When people ask whether reparenting works, they’re often asking several different questions at once. Can the wounds of childhood actually be healed? Can an insecure attachment style genuinely shift to something more secure? Is this just a way of processing the past, or does it produce measurable, lasting change in how you experience relationships and yourself? These are worth taking seriously, and they each have different answers depending on the method.
What “Reparenting” Actually Means
Reparenting refers to the process of providing yourself, or receiving from another person, the corrective emotional experiences that were missing or insufficient in childhood, with the goal of healing attachment wounds and developing a healthier internal working model of relationships.
The term is used across a wide range of therapeutic and self-help contexts, which is part of what makes it so hard to evaluate as a concept. In some contexts it refers to what a therapist does by holding a consistent, attuned, secure-base presence with a client over time. In schema therapy, it refers to what Jeffrey Young called “limited reparenting” — a structured way the therapist provides the corrective emotional experiences a client didn’t receive in childhood, within appropriate professional boundaries. In inner child work, reparenting typically means developing a compassionate internal relationship with the wounded child parts of yourself. And in the Ideal Parent Figure method developed by Dr. Daniel P. Brown and Dr. David Elliott, reparenting happens through guided imagery in which you imaginatively receive the care you needed as a child from figures who are perfectly suited to your specific nature.
These are not the same thing. They operate through different mechanisms, target different aspects of the attachment system, and produce different kinds of outcomes. Treating “reparenting” as a single, evaluable category is a bit like asking whether “exercise” works. It depends what you’re trying to accomplish, how you’re doing it, and whether you’re doing it well.
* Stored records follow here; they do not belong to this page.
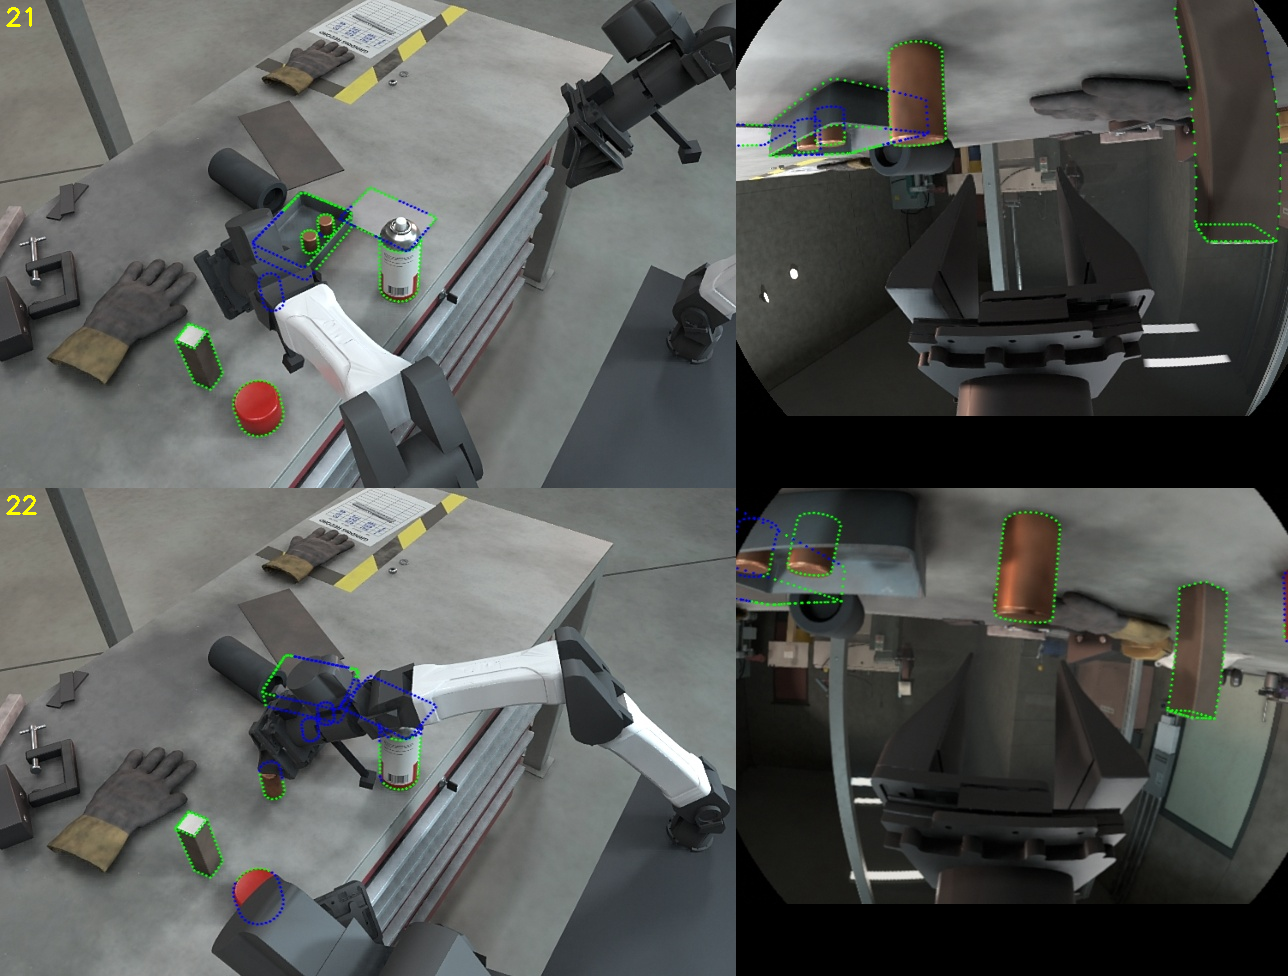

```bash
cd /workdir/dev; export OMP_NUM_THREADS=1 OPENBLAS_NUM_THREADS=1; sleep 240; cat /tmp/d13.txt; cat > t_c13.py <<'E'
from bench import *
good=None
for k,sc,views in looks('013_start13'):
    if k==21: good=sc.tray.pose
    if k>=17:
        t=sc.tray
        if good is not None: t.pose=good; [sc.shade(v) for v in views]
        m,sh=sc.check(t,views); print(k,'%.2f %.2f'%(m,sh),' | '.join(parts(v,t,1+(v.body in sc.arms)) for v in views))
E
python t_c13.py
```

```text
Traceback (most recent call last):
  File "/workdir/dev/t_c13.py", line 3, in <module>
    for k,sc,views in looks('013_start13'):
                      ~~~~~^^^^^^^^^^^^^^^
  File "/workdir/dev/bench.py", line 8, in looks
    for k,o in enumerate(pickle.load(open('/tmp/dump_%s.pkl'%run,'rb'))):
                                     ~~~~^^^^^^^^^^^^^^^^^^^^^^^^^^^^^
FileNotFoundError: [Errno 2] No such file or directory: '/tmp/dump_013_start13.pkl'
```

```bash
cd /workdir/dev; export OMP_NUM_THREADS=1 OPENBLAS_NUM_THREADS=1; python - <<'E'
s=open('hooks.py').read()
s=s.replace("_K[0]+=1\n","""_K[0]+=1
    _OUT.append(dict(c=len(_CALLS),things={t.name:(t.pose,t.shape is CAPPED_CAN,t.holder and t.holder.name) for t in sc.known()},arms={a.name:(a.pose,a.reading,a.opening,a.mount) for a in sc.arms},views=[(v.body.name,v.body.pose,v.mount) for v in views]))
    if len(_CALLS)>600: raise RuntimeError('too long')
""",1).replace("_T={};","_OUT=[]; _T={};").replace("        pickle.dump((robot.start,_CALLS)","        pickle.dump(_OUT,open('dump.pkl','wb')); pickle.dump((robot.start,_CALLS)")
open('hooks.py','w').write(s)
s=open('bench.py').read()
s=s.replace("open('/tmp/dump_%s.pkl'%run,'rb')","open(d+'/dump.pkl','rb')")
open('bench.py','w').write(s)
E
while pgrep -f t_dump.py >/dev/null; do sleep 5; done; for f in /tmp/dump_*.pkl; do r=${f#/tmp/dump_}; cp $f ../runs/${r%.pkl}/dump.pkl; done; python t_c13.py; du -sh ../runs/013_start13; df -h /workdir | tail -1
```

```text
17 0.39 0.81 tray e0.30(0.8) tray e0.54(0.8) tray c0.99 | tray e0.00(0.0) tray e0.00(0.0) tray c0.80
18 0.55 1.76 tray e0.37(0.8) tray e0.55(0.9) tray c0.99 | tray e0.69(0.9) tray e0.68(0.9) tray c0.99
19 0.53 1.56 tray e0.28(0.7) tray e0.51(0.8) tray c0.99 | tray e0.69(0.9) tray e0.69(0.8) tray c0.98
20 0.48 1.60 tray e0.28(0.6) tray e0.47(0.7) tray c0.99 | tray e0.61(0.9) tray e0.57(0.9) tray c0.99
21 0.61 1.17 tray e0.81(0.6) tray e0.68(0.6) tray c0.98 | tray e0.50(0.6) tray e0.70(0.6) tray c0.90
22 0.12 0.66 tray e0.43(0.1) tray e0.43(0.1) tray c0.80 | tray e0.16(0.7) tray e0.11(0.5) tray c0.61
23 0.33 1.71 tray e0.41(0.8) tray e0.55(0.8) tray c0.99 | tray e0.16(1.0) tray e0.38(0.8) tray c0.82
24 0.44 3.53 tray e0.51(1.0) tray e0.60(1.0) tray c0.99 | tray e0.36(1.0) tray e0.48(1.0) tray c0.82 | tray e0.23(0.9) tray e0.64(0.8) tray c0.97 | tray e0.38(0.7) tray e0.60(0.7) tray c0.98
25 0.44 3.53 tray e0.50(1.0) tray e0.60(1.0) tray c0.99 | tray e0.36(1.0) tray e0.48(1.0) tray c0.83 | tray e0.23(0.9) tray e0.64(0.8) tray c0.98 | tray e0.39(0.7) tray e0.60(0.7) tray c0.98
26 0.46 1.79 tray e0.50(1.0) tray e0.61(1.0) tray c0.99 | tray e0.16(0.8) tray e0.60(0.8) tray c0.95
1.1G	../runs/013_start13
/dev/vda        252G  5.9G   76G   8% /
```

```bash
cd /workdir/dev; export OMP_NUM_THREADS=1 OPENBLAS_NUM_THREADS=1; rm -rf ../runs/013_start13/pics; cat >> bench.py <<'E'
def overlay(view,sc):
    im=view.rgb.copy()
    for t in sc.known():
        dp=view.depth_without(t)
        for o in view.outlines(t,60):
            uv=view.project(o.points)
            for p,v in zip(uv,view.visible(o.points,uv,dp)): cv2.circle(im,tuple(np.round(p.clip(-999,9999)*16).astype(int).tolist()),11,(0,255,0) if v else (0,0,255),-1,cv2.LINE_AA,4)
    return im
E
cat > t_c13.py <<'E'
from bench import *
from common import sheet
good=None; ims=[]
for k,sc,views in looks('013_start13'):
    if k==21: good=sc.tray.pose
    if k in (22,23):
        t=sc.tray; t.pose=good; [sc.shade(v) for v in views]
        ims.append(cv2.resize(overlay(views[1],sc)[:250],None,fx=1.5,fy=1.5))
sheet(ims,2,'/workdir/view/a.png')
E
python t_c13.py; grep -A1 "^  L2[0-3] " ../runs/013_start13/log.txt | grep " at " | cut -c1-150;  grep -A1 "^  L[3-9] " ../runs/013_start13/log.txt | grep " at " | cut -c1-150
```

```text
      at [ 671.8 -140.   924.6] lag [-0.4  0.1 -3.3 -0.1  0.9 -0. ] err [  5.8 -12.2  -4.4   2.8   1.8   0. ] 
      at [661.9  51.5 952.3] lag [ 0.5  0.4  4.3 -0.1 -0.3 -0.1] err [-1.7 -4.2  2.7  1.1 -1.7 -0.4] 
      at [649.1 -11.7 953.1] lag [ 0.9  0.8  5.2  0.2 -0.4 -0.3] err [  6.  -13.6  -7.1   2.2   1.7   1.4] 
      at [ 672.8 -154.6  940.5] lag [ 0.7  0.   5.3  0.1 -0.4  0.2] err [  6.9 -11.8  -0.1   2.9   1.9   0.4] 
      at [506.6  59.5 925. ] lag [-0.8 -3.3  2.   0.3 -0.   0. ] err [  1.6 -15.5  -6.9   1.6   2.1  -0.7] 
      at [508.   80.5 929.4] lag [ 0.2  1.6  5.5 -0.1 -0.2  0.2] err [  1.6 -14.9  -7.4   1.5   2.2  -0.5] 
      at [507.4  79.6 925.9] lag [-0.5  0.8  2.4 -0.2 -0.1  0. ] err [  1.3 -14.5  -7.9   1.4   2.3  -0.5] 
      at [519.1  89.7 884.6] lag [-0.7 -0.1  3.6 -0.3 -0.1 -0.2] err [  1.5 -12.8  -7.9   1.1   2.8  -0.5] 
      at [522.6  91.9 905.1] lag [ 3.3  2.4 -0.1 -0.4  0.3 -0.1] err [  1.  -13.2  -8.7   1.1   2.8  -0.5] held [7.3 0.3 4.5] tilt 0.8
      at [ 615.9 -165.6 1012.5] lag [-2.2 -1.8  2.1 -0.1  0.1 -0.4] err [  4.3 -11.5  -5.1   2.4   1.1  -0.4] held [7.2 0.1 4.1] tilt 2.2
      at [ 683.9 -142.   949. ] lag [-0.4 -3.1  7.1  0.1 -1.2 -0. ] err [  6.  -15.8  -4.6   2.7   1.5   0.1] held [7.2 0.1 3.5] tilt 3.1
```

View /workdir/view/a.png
That said, some forms of reparenting have much stronger evidence behind them than others. And some goals — particularly the goal of actually shifting your attachment prototype from insecure to secure — require a more specific and structured approach than many generic reparenting frameworks provide.
The Important Distinction Between Processing and Restructuring
Processing past attachment wounds means developing understanding, compassion, and emotional integration around your history. Restructuring means actually changing the implicit, body-based patterns of the attachment system itself. These are not the same thing, and conflating them is one of the main reasons people can do significant emotional work without experiencing the level of change they were hoping for.
A lot of reparenting work, in practice, is primarily processing work. It helps you understand where your patterns came from, develop compassion for the child you were, grieve what you didn’t receive, and make sense of your relational habits in light of your history. This is genuinely valuable. Understanding your own story, and feeling it rather than just thinking it, matters. For many people, this kind of work produces real relief and shifts in self-understanding.
But understanding why you are the way you are is different from your nervous system learning a new way of being. The attachment system is largely implicit, meaning it operates below the level of conscious thought and narrative. Attachment patterns are not primarily stored as memories you can recall and examine. They live in the body’s automatic responses to closeness, threat, separation, and care. Insight alone, while useful, doesn’t necessarily touch this level of the system.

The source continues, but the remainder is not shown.